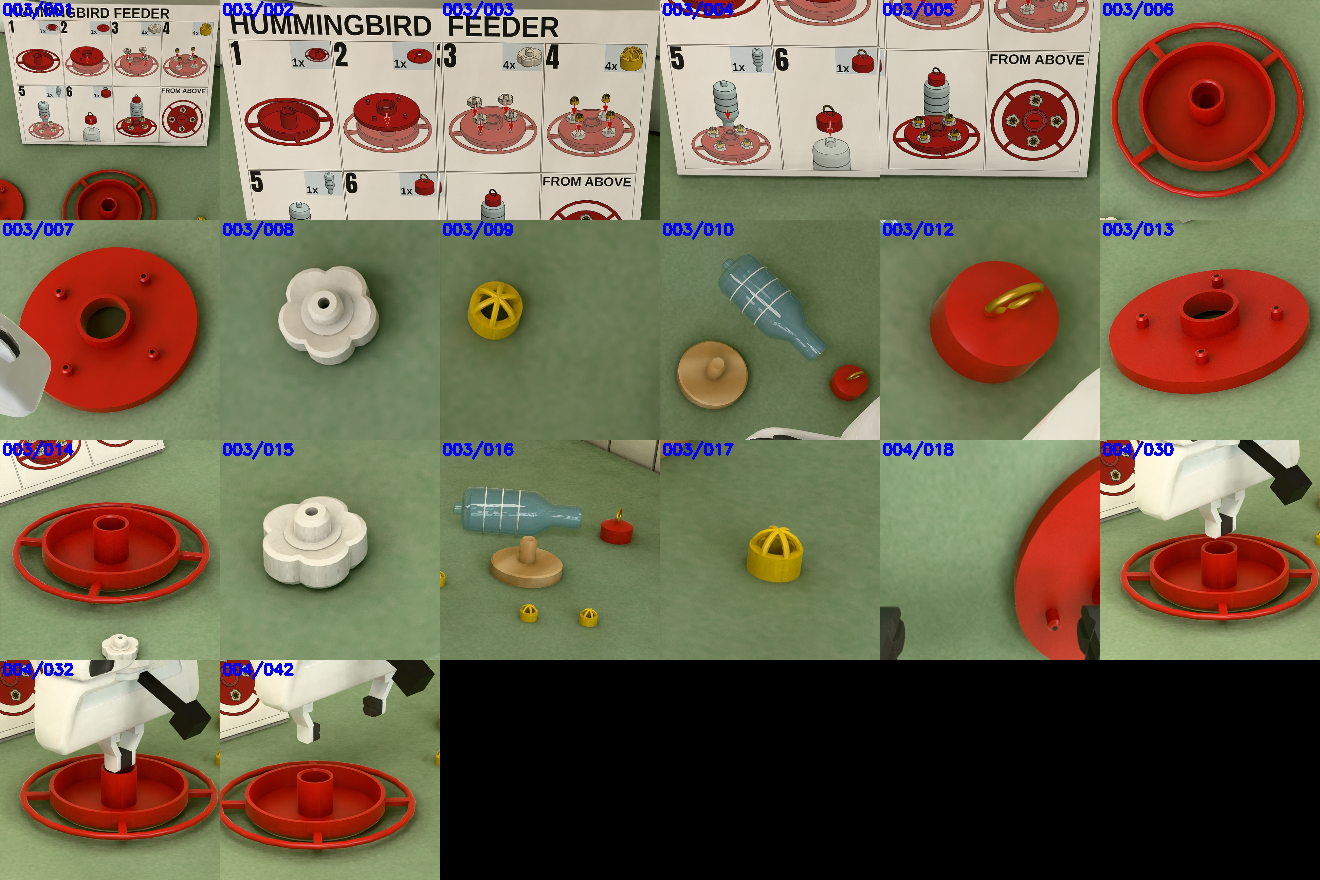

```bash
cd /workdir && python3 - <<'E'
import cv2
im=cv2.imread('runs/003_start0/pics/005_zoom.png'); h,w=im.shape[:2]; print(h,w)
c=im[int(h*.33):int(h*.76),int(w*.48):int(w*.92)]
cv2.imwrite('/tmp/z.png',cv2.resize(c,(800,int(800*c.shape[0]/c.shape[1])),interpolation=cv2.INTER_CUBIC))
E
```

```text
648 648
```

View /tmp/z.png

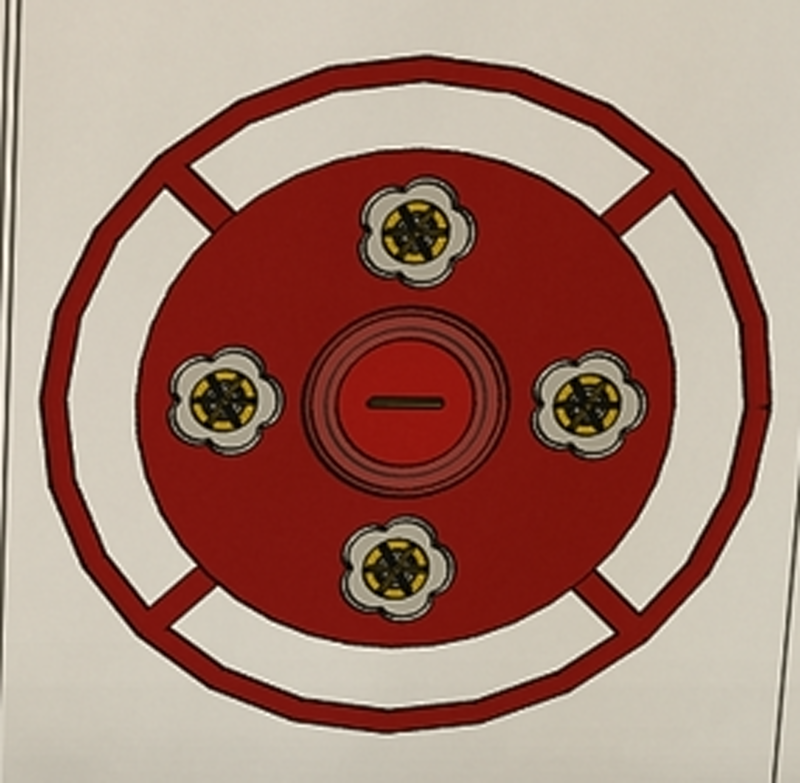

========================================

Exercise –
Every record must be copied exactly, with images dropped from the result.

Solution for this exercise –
```bash
cd /workdir && python3 - <<'E'
import cv2
im=cv2.imread('runs/003_start0/pics/005_zoom.png'); h,w=im.shape[:2]; print(h,w)
c=im[int(h*.33):int(h*.76),int(w*.48):int(w*.92)]
cv2.imwrite('/tmp/z.png',cv2.resize(c,(800,int(800*c.shape[0]/c.shape[1])),interpolation=cv2.INTER_CUBIC))
E
```

```text
648 648
```

View /tmp/z.png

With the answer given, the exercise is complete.